On several occasions both in this blog and in my treatise I have pointed out the need for integrating the various disparate theories of aging into an overall systems framework. Following is the abstract for a presentation I will be offering at the American Aging Association’s 39th Annual Meeting and 24th Annual Meeting of the American College of Clinical Gerontology in Portland Oregon June 4-7, 2010:
Towards a systems view of aging
A comprehensive systems theory of aging must embrace the validated teachings of multiple existing special theories of aging, theories that range from oxidative damage to loss of mitochondrial function to neurological degeneration to telomere shortening and cell senescence to decline in hormone levels. The author has characterized 14 such major theories and an additional 7 candidate ones. While each such theory is correct in its own framework of reference, on the surface most seem to be largely independent of the others. However, on the levels of molecular biology and genomics a rich network of links exists among these theories. The author suggests two overarching frameworks for integrating and clarifying existing understandings from the diverse theories of aging.
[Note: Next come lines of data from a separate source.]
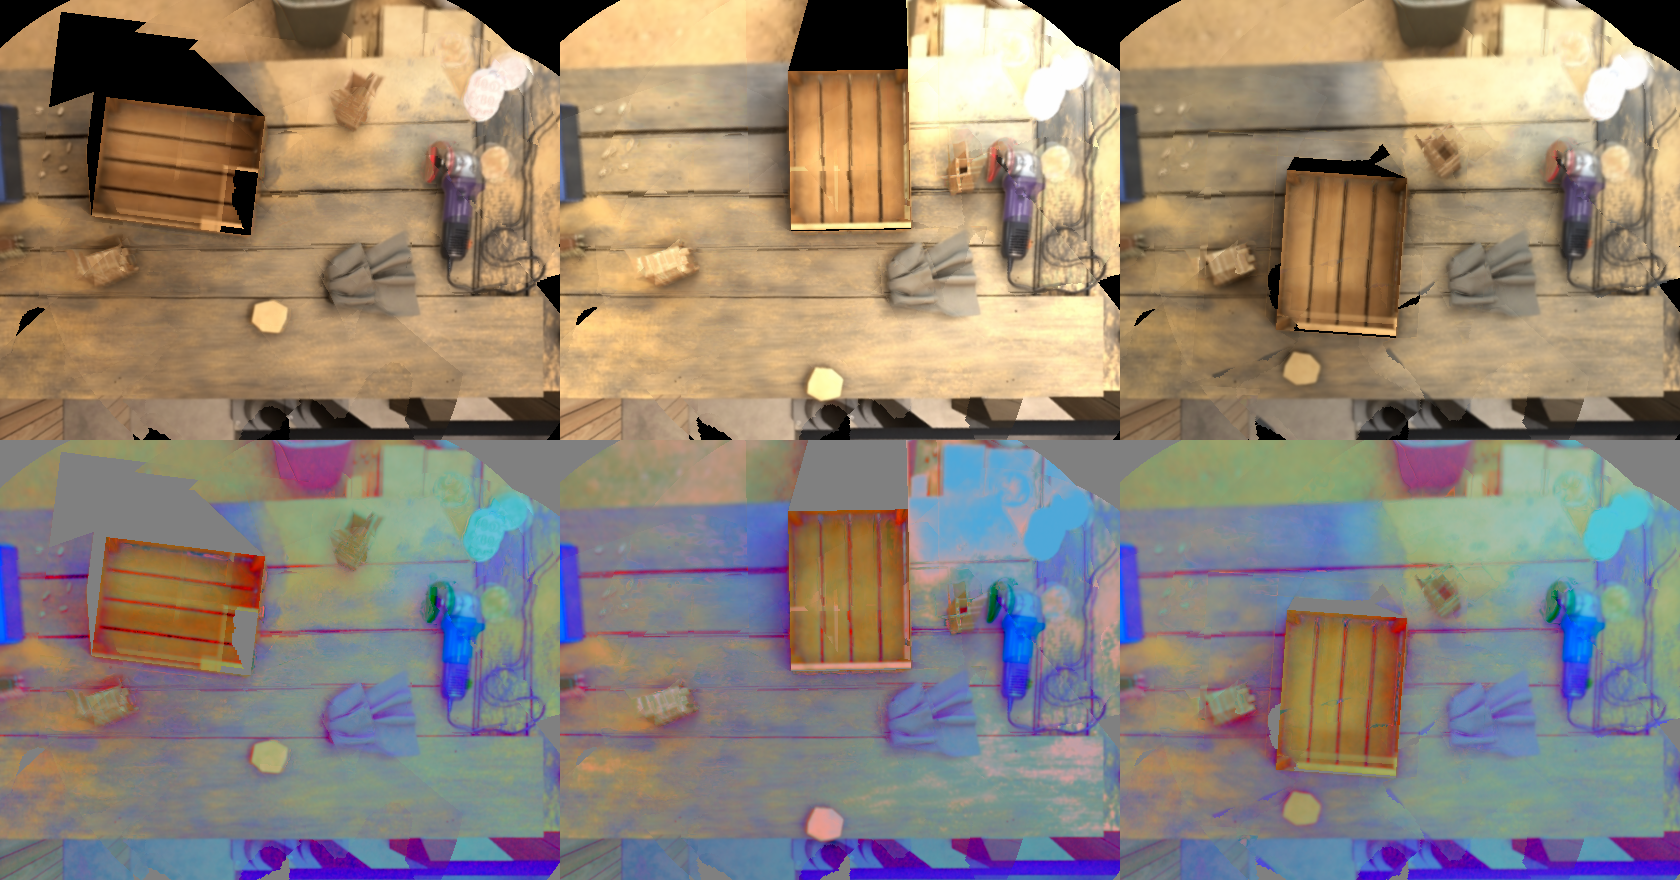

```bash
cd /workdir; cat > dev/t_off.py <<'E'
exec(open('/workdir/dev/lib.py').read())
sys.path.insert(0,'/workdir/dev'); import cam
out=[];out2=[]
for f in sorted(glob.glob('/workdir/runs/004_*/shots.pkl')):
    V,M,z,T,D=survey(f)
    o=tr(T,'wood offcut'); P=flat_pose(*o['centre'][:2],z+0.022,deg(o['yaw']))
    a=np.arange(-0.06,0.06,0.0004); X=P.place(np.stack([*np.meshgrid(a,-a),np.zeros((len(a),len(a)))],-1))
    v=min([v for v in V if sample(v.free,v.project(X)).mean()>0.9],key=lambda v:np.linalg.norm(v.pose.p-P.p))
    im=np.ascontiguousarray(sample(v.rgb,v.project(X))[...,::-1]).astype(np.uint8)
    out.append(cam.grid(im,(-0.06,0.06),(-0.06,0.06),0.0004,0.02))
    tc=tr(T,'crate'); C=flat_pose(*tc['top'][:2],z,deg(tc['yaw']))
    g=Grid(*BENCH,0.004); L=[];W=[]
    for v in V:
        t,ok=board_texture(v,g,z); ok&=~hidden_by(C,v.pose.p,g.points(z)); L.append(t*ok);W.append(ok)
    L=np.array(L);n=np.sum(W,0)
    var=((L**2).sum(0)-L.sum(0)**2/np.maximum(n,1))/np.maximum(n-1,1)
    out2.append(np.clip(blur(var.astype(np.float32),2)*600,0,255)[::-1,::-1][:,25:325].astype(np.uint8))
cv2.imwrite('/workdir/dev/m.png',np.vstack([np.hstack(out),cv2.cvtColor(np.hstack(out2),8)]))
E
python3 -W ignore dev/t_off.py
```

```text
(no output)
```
One framework is lifelong programmed changes in global gene expression due to DNA methylation, histone acetylation and other epigenomic modifications. For example, aging-related decline of efficacy of DNA repair machinery might possibly result from promoter methylation of the Mms22 gene, resulting in increasing susceptibility to oxidative damage with age. Promoter methylation of the P21 and P53 apoptosis genes can result in increased susceptibility to cancers. The second framework sees aging as decline in functioning of the stem cell supply chain, the chain where adult stem and progenitor cells progressively differentiate as-needed into other cells of increased specificity and decreased pluripotency, resulting in lifelong renewal of somatic cell types. As the supplies of multipotent mesenchymal and haemopoietic stem cells available in their niches for differentiation decline because of their replicative senescence, for example, fewer progenitor and somatic cells are available to replace ones that have died or become senescent. The paper will embody insights developed over a multi-year period and described in the author’s online treatise ANTI-AGING FIREWALLS – THE SCIENCE AND TECHNOLOGY OF LONGEVITY and in the hundreds of postings in the author’s blog www.anti-agingfirewalls.com.
In the course of the next couple of weeks I expect to produce a more detailed version of that presentation for this blog.